Then you have come to the right place!

It can be in the form of a silly saying, a silly poem, or anything else that is silly and short.

I will start with a Haiku poem:

Never suggest that
Skinny flirts in miniskirts
Mustn't fail math!

Artchrispy
03-15-2018, 06:40 PM
'You have to risk it to get the biscuit.'

I believe it's a skater expression. I did hear a winter Olympics commentator apply it to snow boarding.

DavidPriestley
03-15-2018, 07:39 PM
'You have to risk it to get the biscuit.'

I believe it's a skater expression. I did hear a winter Olympics commentator apply it to snow boarding.
This saying actually originates from a 70’s TV advert in the UK for a muesli bar, which had the catchphrase “I’ll risk it for a Swisskit” (Swisskit pronounced like ‘Biscuit’ but with a ‘Sw’ at the start).
A while later, British people just started saying “risk it for a biscuit”.

A 'biscuit', in the UK, is the same thing that Americans call cookies.


I like finding pearls of wisdom in song lyrics. One of my favorites is from a song by 'The Eels' called "P.S. You Rock My World" (from the 'Electro-Shock Blues'album, much of which is about the songwriter Mark Everett dealing with his sister's suicide and his mother's terminal lung cancer.) which contains the phrase "a careful man tries to dodge the bullets while a happy man takes a walk." meaning that we can sometimes be too involved in being careful to enjoy simply living.
The final line of the entire album is "And maybe it's time to live."

No matter how much pain you are in, and how much you want it to all be over, at some point you have to decide to live... not just exist.

Luv2shoot
03-16-2018, 01:30 AM
Get eight hours of sleep, Nine if you're ugly.

Artchrispy
03-16-2018, 08:40 AM
This saying actually originates from a 70’s TV advert in the UK for a muesli bar, which had the catchphrase “I’ll risk it for a Swisskit” (Swisskit pronounced like ‘Biscuit’ but with a ‘Sw’ at the start).
A while later, British people just started saying “risk it for a biscuit”.

A 'biscuit', in the UK, is the same thing that Americans call cookies.

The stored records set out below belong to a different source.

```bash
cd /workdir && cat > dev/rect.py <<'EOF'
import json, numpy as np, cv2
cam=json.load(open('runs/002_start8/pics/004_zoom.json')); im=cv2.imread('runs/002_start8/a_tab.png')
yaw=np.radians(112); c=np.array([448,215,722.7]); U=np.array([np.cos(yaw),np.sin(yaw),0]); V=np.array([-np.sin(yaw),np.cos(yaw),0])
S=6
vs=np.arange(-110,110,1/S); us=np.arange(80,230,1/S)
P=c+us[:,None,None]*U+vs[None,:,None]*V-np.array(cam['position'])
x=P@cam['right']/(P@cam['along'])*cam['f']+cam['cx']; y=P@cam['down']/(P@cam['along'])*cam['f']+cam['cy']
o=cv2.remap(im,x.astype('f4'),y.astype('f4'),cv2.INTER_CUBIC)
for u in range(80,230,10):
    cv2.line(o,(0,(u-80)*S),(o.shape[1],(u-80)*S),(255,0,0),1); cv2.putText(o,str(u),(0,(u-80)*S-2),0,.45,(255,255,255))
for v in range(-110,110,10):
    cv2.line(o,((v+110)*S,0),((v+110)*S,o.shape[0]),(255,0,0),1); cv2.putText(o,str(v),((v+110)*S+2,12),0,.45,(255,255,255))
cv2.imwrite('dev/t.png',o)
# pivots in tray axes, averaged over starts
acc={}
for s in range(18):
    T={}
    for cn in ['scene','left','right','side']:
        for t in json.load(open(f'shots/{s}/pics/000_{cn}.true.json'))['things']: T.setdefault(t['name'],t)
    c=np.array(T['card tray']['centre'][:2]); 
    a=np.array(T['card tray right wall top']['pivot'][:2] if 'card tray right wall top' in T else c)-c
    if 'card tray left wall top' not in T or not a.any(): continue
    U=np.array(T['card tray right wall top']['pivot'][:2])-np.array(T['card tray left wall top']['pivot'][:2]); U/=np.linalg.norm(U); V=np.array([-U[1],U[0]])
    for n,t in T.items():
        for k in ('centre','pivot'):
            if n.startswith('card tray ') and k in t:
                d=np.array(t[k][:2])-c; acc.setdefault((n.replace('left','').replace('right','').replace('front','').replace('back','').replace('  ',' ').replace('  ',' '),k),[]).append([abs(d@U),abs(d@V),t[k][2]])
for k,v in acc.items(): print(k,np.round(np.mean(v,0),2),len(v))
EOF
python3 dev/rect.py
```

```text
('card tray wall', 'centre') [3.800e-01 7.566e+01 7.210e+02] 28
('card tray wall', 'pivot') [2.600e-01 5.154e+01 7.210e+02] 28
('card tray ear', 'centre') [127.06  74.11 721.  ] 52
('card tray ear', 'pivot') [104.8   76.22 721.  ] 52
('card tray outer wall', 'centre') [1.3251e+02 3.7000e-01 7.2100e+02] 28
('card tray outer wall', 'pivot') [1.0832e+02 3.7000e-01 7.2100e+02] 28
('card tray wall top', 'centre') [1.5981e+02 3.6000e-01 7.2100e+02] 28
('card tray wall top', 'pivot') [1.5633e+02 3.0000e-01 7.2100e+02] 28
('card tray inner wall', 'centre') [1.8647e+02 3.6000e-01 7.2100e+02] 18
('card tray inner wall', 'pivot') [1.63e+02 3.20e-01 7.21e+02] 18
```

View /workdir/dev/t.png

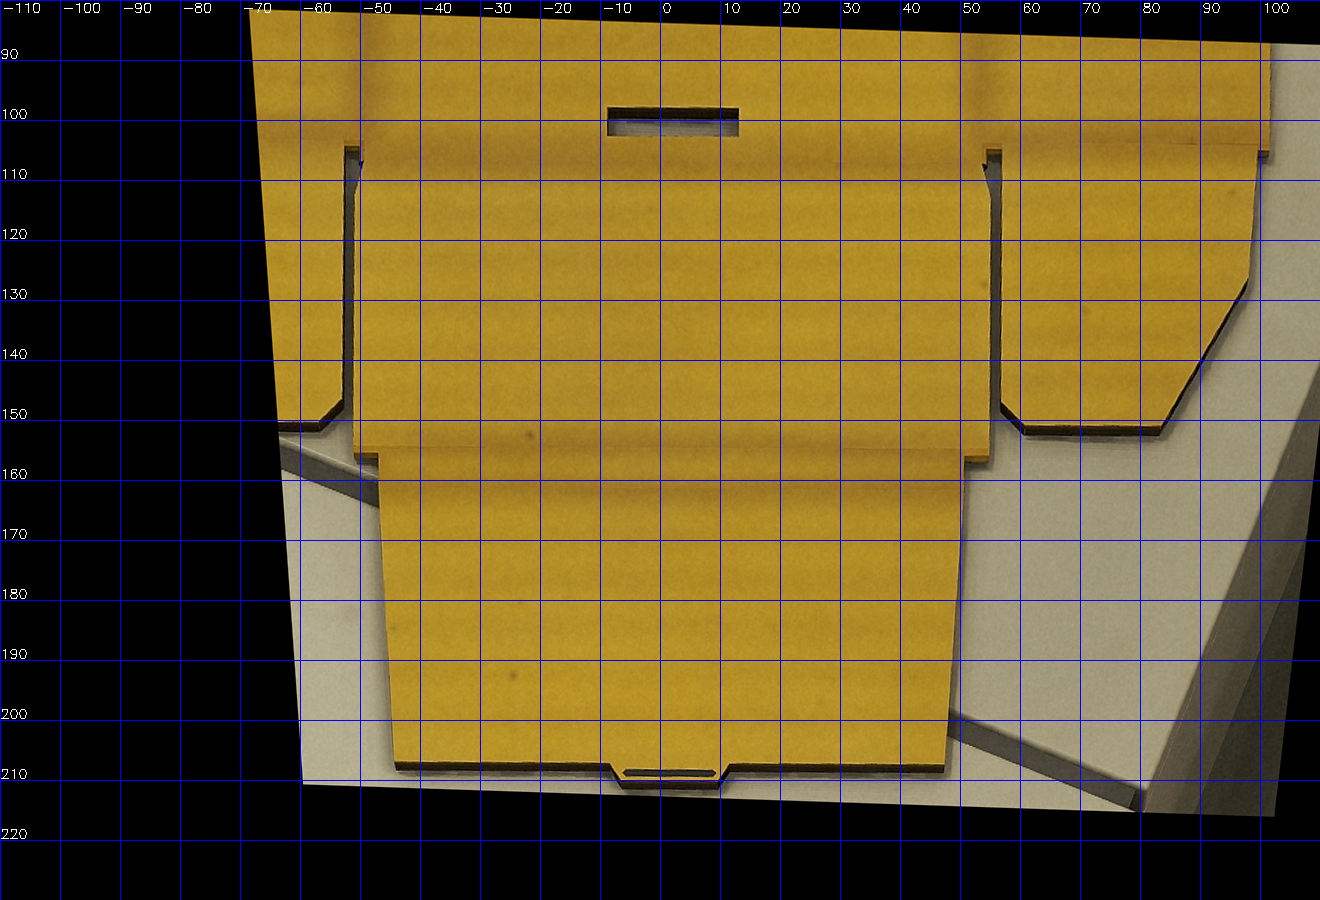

Thanks for the etymology lesson, I can now use the expression with confidence. I half suspected 'biscuit' carried a risque double entendre. :)

mbeckett
03-17-2018, 01:42 PM
a bird in hand can make a hell of a mess.

if i remember right, this was an Archie Bunker pearl of wisdom.

Kosmon
03-17-2018, 02:14 PM
three lefts make a right

mbeckett
03-18-2018, 03:31 PM
Even a broken watch shows the time correctly twice a day.

bvanevery
03-22-2018, 01:53 AM
Let us eat lettuce.
It's a lettuce eat lettuce world out there.

opainter
03-22-2018, 09:15 PM
I scream, you scream, we all scream "ice cream," if you lettuce.

bvanevery
03-23-2018, 02:23 AM
Whenever someone says "too too" or "to two" or any such combo, always correct them. "No. Bishop Tutu."

mbeckett
03-23-2018, 04:12 AM
you're a marvel... you should have been a sausage

my grandmother used to say that when she thought we were being braggarts. i have no idea where the saying came from. anyone know?

bvanevery
03-23-2018, 09:53 AM
Sounds like a derivative of an advertizing campaign.

Pin a rose on your nose and call yourself a rosy nosy.

mbeckett
03-25-2018, 09:33 PM
[that's what i thought. if i can only find some marvel sausage]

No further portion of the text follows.